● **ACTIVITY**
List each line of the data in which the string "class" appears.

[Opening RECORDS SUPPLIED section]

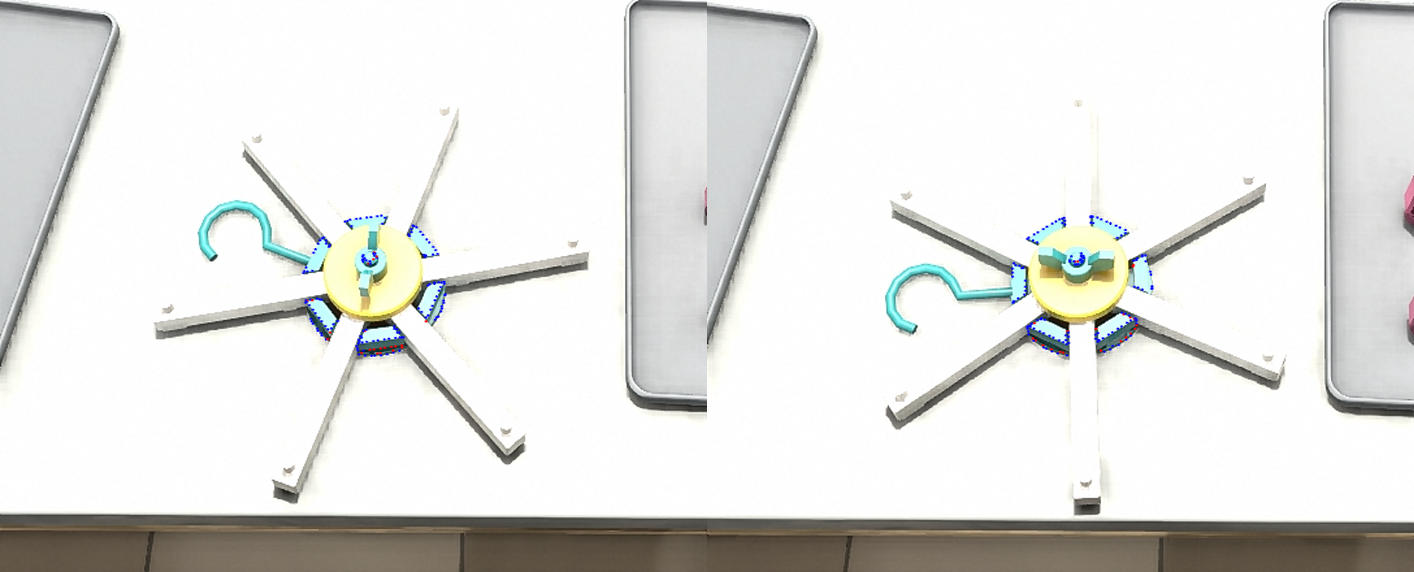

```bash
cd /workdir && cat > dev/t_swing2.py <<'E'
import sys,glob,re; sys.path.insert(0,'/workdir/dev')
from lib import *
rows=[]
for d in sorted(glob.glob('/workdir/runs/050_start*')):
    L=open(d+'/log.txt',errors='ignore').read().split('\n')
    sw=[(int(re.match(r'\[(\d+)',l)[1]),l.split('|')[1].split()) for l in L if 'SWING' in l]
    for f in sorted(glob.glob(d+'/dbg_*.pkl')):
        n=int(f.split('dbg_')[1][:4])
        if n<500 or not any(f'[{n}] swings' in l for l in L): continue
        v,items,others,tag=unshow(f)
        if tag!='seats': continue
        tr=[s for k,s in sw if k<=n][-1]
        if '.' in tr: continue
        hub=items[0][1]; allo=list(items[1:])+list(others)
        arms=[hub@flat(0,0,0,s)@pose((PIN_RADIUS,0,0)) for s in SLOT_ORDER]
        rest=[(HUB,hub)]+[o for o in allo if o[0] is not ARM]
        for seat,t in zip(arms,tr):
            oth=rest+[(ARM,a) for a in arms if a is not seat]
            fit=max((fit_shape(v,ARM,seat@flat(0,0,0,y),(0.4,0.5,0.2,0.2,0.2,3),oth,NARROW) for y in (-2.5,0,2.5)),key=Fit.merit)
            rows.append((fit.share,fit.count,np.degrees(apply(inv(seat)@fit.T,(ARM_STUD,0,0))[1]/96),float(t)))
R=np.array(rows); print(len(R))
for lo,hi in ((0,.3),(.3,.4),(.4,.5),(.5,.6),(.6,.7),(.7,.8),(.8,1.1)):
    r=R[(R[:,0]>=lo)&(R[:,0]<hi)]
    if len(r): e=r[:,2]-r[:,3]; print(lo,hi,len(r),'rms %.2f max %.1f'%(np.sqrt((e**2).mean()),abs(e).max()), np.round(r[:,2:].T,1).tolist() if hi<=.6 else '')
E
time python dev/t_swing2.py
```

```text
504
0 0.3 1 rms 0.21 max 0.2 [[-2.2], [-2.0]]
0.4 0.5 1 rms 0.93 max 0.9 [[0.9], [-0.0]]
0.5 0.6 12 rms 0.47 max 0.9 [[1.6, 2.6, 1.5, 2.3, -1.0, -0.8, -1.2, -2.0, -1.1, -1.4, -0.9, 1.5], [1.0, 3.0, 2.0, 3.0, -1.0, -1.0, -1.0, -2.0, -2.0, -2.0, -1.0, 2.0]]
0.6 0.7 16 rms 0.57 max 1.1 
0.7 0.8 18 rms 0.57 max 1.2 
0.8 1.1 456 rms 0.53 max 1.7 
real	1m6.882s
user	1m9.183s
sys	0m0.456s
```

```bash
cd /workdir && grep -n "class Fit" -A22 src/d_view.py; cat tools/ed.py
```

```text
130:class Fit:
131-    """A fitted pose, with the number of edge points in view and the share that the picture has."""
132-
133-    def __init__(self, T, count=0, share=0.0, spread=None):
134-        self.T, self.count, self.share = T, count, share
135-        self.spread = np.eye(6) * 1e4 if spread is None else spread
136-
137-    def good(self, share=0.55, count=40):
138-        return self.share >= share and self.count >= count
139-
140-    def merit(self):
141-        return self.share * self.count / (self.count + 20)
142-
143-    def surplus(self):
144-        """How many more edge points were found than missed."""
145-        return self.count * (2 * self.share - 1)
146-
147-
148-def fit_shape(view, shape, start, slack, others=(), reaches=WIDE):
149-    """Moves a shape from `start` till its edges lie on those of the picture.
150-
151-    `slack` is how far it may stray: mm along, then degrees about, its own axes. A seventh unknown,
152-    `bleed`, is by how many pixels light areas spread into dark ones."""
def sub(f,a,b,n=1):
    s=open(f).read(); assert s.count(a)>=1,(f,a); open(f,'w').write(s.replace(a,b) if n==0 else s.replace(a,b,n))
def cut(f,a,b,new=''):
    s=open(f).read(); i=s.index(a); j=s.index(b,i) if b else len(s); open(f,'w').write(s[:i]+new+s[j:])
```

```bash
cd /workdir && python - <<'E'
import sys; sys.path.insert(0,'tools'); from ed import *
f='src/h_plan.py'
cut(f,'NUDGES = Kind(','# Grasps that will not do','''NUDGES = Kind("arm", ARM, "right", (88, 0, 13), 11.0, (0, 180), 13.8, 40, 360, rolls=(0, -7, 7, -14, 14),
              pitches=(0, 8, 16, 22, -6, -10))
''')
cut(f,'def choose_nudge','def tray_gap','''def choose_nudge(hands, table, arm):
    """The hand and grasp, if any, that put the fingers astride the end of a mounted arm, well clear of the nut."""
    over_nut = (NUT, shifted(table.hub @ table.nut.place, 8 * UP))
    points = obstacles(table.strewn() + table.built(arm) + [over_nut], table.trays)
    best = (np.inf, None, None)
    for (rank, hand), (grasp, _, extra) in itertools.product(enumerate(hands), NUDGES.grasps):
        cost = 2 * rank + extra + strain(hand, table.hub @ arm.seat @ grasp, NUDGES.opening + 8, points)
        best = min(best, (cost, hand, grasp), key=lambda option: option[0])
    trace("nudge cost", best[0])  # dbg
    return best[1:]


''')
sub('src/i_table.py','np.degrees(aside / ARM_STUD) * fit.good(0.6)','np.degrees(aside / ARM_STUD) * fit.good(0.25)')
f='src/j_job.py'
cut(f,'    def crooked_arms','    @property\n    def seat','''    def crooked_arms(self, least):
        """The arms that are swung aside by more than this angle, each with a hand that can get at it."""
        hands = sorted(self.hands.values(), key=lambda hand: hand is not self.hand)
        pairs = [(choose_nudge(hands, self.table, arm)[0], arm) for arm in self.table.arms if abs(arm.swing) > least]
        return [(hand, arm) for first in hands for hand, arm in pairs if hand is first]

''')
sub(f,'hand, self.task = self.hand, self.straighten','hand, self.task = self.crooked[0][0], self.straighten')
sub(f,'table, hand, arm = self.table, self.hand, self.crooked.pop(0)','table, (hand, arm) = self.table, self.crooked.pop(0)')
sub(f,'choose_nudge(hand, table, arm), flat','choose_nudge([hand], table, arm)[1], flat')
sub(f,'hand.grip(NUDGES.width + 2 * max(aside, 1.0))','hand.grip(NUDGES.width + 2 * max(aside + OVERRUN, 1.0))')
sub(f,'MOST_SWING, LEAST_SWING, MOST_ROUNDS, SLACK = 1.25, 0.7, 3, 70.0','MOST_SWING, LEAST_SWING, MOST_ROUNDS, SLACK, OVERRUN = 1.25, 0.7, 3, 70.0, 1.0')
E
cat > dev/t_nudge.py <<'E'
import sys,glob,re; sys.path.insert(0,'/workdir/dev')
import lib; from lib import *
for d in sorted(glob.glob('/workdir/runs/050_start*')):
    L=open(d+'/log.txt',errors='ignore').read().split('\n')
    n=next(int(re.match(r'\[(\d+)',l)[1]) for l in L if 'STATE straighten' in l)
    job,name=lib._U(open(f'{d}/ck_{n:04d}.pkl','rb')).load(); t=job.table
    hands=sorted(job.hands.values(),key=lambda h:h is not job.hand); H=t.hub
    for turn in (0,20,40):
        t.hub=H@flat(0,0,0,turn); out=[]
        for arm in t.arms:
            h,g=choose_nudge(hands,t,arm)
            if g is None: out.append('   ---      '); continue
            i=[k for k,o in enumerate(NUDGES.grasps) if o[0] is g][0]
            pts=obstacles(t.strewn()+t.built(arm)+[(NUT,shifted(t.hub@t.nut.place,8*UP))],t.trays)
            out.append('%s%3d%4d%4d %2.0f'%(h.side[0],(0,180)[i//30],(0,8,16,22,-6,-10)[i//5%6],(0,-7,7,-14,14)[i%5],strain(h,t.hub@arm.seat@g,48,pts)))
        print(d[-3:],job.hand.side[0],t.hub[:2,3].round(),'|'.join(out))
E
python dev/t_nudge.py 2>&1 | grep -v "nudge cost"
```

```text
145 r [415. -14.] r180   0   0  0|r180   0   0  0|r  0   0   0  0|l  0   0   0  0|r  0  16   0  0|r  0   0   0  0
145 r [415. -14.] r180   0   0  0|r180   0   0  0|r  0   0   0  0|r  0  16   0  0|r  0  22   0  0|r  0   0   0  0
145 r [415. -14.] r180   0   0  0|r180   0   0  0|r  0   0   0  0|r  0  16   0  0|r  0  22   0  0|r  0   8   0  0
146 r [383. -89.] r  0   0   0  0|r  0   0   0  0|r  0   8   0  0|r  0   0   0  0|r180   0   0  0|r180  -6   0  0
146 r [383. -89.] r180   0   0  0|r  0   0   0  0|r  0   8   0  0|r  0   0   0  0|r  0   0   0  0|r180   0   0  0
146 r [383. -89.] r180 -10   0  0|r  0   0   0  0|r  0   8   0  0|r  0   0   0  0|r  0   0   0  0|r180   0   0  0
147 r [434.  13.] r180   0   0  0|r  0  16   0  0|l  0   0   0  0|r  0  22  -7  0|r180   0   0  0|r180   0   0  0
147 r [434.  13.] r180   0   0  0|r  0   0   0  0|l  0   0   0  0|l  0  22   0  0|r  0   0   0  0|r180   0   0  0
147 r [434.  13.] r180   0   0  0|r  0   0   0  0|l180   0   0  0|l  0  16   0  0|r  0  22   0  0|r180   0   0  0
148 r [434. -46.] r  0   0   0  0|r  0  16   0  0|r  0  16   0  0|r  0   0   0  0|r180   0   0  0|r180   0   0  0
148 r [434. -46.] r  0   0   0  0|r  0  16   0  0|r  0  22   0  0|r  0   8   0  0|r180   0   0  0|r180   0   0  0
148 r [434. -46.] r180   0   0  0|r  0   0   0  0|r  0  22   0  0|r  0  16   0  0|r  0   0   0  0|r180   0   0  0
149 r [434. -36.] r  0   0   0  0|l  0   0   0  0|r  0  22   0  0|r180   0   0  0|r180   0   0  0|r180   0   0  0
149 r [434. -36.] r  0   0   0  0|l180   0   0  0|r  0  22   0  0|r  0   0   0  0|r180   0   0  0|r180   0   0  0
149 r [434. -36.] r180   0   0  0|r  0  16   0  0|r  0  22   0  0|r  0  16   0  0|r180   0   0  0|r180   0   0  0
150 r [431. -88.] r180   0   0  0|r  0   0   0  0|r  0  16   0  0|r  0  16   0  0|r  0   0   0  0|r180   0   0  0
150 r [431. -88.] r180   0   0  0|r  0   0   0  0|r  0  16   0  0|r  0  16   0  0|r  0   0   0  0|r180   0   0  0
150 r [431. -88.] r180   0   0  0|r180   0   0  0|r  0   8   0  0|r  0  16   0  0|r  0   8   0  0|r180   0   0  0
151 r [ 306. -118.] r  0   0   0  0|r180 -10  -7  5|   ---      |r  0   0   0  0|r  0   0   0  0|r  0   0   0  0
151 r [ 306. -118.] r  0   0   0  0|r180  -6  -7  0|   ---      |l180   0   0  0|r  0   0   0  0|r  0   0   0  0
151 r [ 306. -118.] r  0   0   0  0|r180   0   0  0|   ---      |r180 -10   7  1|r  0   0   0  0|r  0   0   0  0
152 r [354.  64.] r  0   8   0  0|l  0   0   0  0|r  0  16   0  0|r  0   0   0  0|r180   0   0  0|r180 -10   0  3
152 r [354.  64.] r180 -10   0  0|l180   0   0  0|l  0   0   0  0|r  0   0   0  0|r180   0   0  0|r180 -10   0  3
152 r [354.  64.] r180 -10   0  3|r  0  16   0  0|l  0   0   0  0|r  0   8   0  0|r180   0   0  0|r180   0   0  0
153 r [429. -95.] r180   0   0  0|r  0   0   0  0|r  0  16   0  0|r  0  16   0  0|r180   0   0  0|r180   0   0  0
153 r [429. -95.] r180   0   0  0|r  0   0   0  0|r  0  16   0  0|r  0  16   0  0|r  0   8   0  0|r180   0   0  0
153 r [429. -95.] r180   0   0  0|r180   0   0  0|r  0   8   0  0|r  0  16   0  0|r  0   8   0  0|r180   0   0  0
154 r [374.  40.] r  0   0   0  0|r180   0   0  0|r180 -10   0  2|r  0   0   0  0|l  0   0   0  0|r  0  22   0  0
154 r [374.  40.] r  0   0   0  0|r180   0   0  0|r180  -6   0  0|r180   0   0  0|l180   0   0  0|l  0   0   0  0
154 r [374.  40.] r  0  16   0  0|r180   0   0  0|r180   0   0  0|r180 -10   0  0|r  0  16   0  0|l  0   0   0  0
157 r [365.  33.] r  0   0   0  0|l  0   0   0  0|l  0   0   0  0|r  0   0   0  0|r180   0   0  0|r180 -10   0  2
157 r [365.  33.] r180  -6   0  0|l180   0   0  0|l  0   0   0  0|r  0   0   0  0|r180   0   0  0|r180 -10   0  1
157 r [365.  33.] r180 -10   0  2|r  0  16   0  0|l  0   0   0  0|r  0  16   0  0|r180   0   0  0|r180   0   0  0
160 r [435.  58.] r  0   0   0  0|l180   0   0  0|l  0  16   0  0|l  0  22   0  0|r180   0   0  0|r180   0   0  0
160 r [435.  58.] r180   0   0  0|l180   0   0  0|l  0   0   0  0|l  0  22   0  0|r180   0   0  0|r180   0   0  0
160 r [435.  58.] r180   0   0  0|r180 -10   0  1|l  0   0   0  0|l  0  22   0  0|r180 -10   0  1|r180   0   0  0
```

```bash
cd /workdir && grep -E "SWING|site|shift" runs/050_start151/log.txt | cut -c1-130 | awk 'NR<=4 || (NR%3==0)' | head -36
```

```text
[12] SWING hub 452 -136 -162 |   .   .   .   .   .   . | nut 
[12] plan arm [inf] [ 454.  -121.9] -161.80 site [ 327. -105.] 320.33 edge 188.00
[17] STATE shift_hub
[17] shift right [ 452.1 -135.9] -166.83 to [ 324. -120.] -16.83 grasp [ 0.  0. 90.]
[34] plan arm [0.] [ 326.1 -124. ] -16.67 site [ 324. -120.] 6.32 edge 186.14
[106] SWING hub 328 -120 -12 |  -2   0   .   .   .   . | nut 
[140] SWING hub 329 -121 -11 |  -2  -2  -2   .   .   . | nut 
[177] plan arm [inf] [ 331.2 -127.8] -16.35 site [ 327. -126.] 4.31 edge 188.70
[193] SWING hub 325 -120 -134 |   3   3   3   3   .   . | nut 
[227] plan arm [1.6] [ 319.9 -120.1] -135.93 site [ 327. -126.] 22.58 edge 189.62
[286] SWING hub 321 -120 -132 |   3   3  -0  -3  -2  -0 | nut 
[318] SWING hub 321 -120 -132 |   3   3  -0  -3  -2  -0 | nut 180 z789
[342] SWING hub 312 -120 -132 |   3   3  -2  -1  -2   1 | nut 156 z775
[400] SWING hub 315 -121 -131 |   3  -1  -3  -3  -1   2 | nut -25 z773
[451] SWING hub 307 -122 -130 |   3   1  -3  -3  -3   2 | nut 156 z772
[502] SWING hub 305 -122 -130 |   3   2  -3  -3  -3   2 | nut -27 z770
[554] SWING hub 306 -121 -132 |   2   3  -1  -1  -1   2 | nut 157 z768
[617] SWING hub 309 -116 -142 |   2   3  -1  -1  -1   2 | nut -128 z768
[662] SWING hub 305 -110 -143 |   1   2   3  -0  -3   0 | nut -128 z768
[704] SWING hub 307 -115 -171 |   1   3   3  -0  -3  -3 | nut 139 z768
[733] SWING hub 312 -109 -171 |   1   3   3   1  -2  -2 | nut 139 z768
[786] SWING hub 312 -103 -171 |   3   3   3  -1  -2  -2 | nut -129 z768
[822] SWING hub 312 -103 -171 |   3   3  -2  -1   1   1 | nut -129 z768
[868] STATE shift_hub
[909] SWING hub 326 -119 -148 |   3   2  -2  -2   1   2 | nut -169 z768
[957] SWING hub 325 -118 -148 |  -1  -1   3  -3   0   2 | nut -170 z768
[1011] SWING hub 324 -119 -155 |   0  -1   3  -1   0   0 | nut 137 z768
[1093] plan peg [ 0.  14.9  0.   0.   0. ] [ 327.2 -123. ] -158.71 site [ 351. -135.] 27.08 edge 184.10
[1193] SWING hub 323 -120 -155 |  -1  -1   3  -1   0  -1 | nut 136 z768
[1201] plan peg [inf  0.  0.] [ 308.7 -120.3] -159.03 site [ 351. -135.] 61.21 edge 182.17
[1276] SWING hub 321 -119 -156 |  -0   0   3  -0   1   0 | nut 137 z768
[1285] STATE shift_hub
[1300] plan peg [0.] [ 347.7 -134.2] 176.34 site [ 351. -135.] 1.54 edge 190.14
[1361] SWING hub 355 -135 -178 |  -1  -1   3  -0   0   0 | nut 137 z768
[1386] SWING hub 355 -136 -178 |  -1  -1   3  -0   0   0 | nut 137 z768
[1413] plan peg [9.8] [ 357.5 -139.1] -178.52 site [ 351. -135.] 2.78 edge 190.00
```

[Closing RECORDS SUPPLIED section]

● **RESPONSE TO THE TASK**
cd /workdir && grep -n "class Fit" -A22 src/d_view.py; cat tools/ed.py
130:class Fit:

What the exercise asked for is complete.